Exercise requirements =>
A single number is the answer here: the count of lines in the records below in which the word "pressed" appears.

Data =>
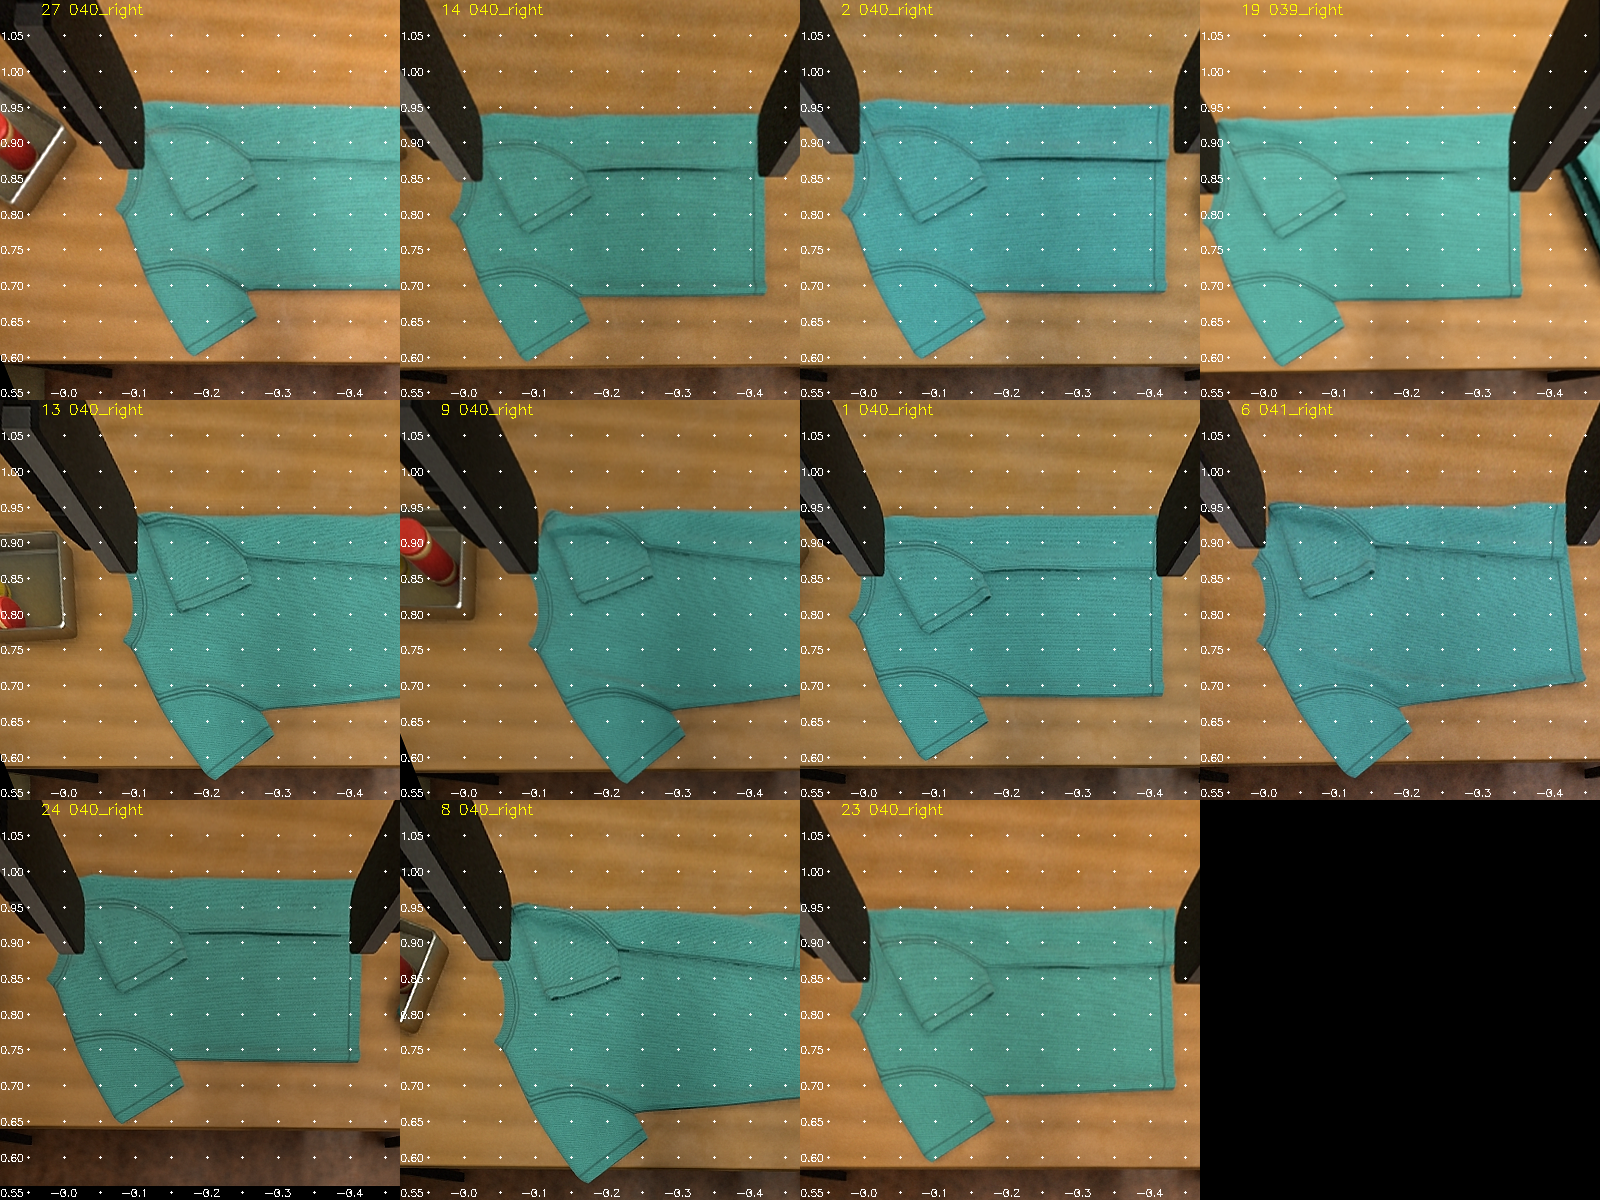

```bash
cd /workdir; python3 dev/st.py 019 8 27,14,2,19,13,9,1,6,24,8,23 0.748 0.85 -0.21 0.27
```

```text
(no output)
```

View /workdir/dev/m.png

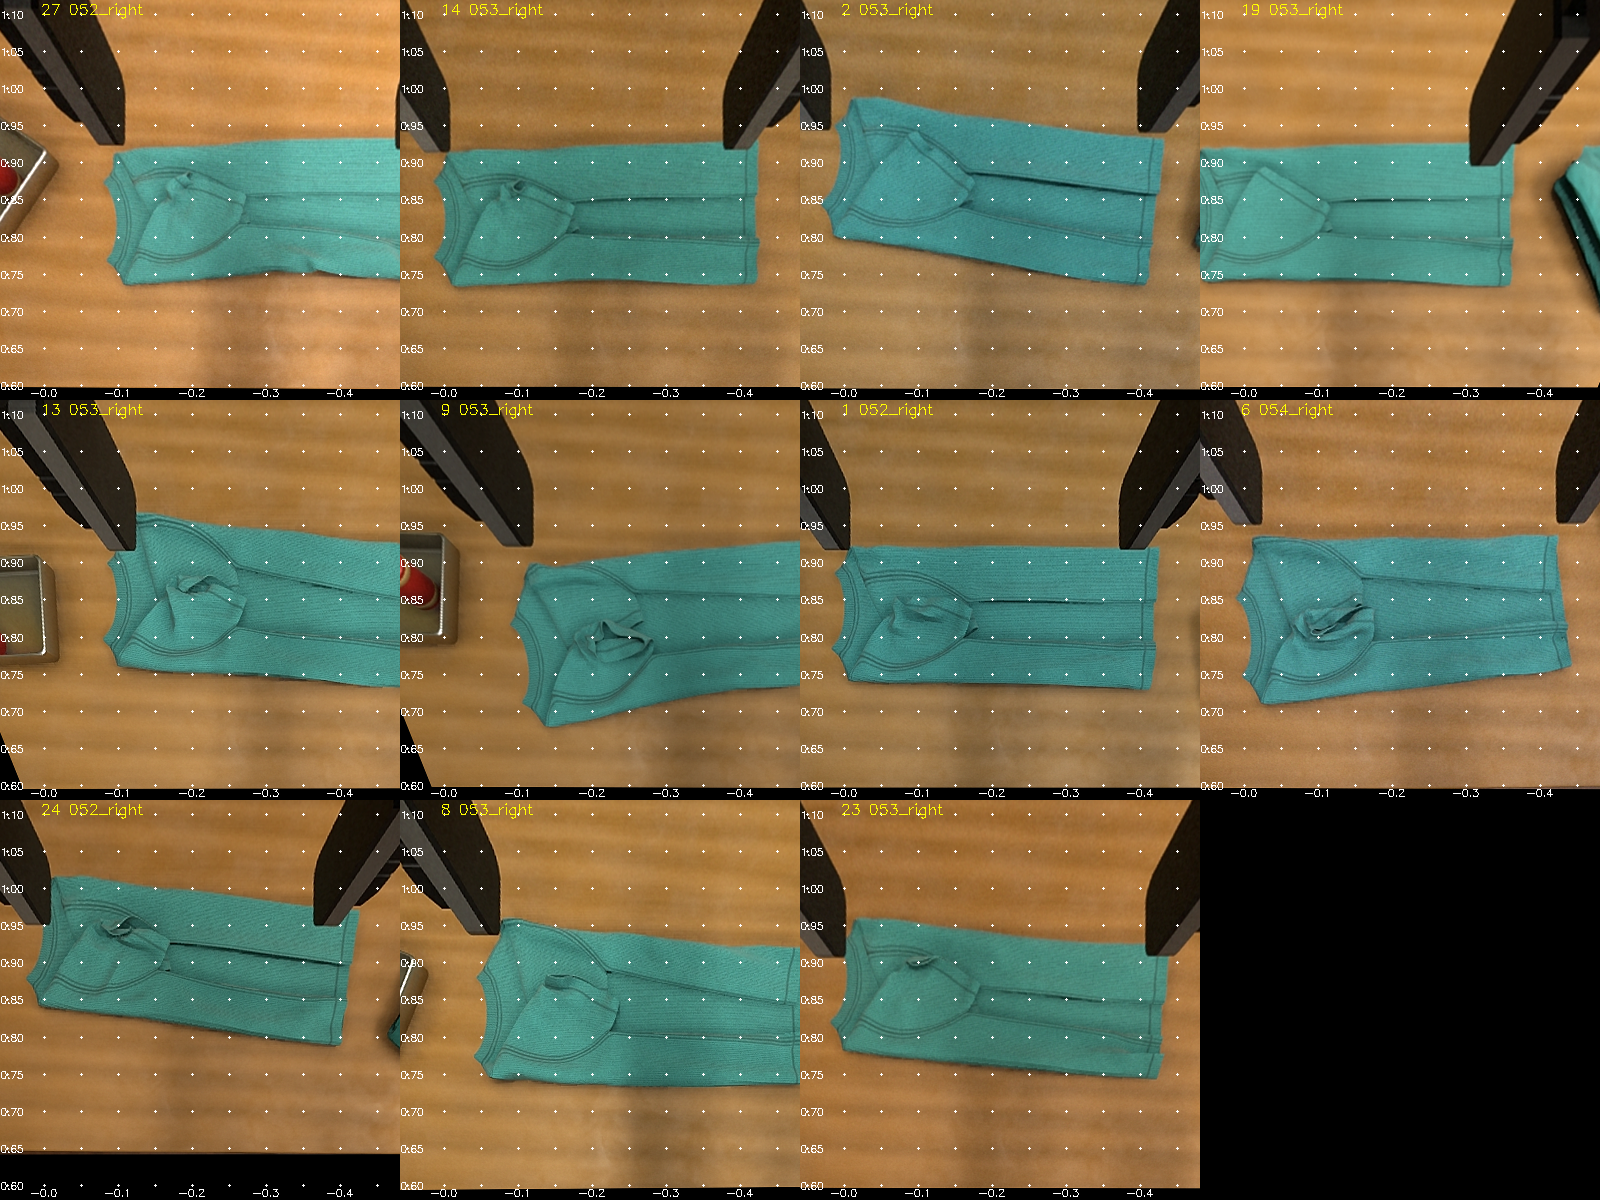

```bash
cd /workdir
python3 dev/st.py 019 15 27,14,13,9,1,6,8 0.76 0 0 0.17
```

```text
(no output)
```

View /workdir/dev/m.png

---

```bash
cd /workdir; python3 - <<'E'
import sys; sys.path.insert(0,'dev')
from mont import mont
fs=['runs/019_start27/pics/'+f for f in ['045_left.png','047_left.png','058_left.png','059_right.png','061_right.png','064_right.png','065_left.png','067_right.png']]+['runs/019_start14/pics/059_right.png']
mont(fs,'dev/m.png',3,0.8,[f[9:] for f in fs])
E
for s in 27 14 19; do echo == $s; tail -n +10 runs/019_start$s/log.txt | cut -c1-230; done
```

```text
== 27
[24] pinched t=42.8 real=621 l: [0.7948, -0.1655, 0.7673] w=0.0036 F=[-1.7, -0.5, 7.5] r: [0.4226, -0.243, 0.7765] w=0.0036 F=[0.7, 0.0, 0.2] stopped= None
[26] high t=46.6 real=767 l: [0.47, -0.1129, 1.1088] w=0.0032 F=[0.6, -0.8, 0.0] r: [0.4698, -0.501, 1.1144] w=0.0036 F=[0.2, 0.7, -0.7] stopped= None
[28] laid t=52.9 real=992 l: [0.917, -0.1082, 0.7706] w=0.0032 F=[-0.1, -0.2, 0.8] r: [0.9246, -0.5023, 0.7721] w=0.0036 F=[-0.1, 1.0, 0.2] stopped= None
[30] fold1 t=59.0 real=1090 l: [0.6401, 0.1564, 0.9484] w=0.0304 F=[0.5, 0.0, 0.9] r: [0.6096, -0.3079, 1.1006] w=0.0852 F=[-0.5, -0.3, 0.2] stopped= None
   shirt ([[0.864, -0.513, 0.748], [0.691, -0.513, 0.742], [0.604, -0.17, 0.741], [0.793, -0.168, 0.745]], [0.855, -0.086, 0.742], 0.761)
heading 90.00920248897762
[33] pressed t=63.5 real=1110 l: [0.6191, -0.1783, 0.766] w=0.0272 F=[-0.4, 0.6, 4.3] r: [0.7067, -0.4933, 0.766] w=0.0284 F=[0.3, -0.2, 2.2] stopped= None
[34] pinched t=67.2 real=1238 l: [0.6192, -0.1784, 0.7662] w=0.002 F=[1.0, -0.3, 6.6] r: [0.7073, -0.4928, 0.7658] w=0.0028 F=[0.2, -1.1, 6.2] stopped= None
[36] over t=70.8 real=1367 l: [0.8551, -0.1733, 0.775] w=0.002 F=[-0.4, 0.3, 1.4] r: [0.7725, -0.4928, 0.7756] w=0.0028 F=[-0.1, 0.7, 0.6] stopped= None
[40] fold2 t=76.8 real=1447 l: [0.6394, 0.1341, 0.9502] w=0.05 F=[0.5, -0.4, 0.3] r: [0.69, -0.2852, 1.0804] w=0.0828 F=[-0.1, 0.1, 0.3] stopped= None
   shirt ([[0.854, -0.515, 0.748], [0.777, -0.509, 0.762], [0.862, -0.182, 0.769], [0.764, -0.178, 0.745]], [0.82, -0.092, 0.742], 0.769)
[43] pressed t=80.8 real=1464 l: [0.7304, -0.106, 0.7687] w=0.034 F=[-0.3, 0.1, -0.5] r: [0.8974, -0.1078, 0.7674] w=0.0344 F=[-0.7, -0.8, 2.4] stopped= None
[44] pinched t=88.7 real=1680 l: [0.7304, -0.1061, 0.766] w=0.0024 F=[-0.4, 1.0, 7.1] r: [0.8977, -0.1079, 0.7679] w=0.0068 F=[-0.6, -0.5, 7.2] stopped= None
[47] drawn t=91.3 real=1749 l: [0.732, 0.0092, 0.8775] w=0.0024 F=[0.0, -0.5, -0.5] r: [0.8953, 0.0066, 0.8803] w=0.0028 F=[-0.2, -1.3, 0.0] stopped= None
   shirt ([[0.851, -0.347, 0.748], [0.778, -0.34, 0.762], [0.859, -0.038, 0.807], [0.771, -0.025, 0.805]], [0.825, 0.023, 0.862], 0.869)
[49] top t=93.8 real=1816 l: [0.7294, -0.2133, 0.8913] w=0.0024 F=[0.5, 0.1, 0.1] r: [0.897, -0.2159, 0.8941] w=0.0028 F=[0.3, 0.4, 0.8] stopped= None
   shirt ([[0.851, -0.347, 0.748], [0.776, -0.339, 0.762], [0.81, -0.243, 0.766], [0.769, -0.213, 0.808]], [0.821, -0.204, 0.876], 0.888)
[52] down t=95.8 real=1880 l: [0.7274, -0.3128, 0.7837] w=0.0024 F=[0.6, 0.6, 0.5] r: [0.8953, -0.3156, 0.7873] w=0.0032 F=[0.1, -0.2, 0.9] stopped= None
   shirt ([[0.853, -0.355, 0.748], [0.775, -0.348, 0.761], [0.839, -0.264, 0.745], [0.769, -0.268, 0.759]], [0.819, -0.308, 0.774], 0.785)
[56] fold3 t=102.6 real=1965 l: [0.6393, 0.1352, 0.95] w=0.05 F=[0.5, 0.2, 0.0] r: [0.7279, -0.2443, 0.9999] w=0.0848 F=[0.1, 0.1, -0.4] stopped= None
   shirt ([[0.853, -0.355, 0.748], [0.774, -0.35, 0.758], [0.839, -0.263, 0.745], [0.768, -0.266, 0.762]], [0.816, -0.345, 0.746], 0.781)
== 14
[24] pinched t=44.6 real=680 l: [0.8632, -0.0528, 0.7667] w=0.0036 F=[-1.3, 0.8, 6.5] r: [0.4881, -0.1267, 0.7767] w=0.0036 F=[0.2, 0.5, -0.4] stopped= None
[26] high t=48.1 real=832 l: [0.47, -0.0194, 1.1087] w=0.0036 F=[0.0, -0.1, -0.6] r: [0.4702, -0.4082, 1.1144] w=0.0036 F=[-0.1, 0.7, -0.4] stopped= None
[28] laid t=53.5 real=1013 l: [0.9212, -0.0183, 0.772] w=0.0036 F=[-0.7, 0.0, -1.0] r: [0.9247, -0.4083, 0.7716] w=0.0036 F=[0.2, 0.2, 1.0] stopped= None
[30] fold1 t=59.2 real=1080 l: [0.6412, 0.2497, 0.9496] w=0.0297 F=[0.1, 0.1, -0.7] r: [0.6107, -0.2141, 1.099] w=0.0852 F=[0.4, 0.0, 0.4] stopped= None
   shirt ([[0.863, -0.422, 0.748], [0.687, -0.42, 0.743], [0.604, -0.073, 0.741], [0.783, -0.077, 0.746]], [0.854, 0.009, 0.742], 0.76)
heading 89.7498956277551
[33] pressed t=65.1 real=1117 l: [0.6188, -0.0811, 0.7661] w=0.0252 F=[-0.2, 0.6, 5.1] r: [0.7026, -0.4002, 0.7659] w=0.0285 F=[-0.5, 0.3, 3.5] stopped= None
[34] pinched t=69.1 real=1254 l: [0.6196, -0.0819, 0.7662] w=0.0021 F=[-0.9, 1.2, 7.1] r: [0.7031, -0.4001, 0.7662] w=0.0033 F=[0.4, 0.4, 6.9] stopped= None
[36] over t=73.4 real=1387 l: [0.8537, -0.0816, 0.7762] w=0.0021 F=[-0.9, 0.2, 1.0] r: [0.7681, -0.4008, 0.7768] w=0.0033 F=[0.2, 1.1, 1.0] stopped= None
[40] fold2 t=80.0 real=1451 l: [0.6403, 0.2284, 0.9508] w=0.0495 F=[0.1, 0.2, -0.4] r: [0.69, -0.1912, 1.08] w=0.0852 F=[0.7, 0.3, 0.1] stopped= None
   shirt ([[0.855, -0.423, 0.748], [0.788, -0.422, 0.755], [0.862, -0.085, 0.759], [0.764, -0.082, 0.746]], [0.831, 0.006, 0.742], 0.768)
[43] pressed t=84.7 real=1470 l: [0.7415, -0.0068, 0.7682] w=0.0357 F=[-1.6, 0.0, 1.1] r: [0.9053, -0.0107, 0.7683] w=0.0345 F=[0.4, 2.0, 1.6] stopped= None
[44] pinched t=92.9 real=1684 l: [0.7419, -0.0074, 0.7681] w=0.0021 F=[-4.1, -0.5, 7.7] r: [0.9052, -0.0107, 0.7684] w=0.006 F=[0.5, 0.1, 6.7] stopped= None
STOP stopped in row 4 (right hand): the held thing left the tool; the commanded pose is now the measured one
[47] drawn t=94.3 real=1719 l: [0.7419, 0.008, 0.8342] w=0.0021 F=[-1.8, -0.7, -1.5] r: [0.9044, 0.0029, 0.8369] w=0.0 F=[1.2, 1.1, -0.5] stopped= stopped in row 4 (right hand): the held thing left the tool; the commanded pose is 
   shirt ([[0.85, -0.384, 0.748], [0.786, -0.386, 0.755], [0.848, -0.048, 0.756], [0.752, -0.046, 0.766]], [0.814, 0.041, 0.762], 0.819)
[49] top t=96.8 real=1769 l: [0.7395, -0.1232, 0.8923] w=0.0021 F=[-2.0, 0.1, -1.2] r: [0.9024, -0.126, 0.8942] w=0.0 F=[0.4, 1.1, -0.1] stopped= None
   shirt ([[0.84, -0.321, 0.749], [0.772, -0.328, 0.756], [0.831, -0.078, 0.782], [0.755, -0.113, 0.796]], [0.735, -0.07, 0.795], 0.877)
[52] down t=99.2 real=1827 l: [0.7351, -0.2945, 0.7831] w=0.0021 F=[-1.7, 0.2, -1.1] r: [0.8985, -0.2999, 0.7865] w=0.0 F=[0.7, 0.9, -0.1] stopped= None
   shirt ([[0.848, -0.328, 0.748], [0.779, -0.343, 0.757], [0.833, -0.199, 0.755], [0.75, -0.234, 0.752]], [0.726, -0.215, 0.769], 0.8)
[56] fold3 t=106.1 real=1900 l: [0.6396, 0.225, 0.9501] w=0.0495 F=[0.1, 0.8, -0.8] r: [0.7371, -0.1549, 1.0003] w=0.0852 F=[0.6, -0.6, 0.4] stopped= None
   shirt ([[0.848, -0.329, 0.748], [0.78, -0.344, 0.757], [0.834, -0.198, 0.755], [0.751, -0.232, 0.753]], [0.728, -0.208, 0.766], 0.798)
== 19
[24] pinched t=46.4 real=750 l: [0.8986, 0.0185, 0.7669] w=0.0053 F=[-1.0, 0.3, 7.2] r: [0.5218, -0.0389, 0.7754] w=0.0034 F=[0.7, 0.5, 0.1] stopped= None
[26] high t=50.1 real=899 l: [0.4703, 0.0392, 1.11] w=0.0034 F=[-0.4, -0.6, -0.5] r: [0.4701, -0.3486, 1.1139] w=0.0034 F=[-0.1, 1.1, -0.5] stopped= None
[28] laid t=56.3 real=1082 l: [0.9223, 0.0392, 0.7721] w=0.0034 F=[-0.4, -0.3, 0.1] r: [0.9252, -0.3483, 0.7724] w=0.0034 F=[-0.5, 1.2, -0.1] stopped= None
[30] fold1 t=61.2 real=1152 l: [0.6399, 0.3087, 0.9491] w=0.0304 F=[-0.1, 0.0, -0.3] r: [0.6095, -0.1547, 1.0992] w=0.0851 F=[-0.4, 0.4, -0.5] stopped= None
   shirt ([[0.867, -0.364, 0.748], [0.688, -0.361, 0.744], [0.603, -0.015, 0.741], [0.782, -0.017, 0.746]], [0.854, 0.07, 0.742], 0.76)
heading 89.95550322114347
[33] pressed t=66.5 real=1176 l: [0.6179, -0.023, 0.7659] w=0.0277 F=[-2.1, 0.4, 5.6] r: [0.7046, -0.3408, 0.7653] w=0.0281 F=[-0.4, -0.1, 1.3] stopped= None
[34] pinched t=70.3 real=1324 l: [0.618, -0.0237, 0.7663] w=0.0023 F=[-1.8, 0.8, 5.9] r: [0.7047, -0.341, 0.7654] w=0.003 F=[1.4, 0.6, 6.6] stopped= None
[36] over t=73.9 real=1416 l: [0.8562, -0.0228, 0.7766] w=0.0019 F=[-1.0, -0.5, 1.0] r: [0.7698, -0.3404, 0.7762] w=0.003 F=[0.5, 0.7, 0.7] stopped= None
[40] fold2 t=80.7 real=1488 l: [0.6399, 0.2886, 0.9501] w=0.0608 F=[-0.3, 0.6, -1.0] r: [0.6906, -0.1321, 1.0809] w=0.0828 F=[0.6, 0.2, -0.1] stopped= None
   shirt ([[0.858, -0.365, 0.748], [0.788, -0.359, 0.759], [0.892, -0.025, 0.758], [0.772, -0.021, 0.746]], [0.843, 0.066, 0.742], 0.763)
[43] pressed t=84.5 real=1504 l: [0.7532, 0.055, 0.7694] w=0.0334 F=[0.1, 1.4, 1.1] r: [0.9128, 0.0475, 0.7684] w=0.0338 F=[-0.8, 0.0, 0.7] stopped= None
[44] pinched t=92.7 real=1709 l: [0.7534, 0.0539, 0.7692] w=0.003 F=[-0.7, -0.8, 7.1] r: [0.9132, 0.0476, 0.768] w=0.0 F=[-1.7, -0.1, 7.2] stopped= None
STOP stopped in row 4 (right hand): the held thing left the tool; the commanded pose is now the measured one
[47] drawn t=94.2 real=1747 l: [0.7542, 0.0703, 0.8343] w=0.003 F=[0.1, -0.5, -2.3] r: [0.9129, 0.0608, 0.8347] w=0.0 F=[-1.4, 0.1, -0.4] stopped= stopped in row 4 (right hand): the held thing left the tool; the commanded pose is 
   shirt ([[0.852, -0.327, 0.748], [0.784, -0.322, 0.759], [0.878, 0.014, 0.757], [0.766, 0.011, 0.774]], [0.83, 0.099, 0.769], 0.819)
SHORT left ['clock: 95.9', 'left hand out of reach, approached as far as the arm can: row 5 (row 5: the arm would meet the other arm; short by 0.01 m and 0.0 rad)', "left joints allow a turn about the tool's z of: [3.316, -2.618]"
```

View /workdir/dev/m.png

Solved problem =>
6